Curium (CM) is a man-made metallic element heavier than anything found naturally on Earth. Because it's radioactive, it's used very carefully in research and in some special tools, like power sources for long space missions. In this case, a long space mission on software engineering project.
This project provides a Golang template using the Fiber framework and adheres to Uncle Bob's Clean Architecture principles. This approach promotes loose coupling and testability by separating your application logic into distinct layers. It includes integrations with various tools for development, monitoring, and logging.
This project has 4 Domain layer :
- Domain Layer
- Repository Layer
- Usecase Layer
- Presentation Layer
- Fiber Framework: High-performance and minimalist web framework for building APIs.
- PostgreSQL: Relational database for storing application data.
- sqlx is used for db queries
- Redis: In-memory data store for caching and fast data access.
- Monitoring Stack:
- Promtail: Log collector for scraping container logs.
- Loki: Log storage backend for scalable log management.
- Grafana: Visualization tool for creating dashboards and analyzing metrics.
- Logging:
- Zap: Powerful logging library with structured logging capabilities.
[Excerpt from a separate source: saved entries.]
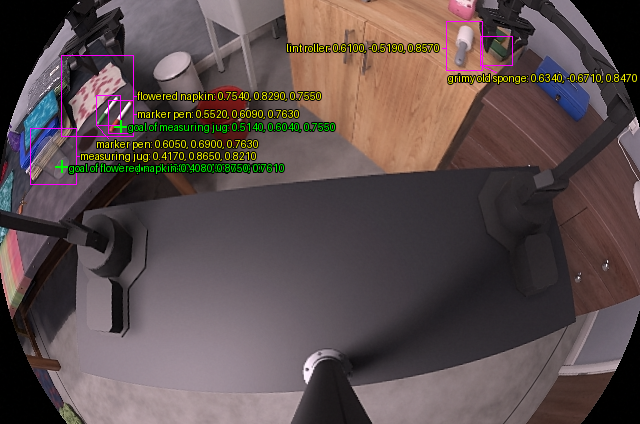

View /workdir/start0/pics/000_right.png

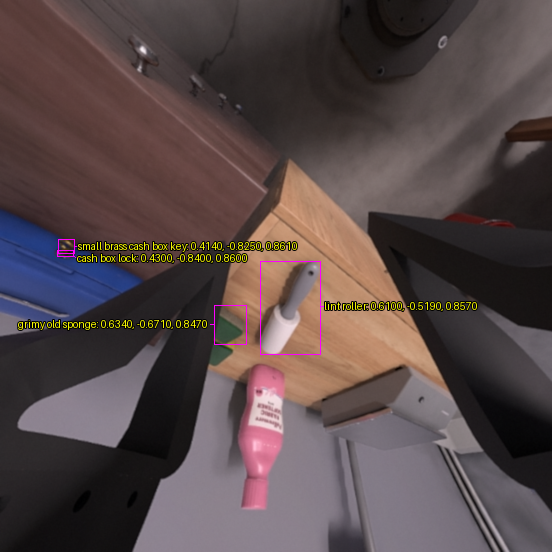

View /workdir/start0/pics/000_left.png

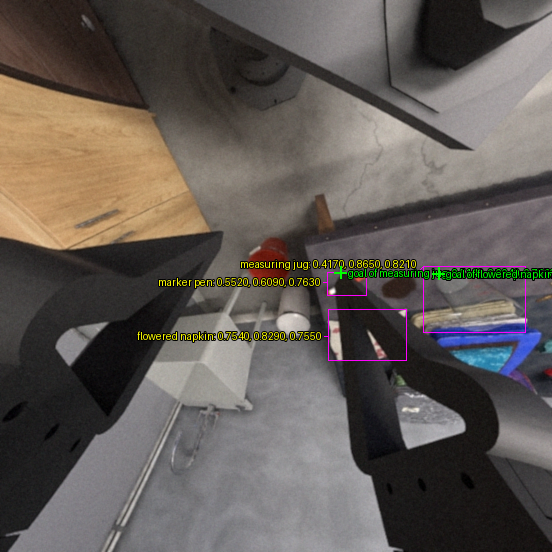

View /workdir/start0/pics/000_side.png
- Lumberjack: Log rotation tool for managing log files.
- JSON Parsing:
- Sonic: High-performance JSON parser for efficient data handling.
- Development and Build:
- Makefile: Automates build tasks for easier project management.
- docker-compose: Manages dependencies and runs services within Docker containers.
- air: Hot reloading tool for faster development cycles.
# Clone into your workspace
$ git clone git@github.com:muhrifqii/curium-go-fiber.git
#move to project
$ cd curium-go-fiber
# copy the example.env to .env
$ cp .sample.env .env
# Run the application
$ make up
# The hot reload will run locally and the infrastructure will run on docker
# Execute using httpie request in new terminal session (or using any other tools like curl or wget)
$ http GET localhost:8080/up-up-and-ready
We welcome contributions to this project. Feel free to submit pull requests with improvements or additional features.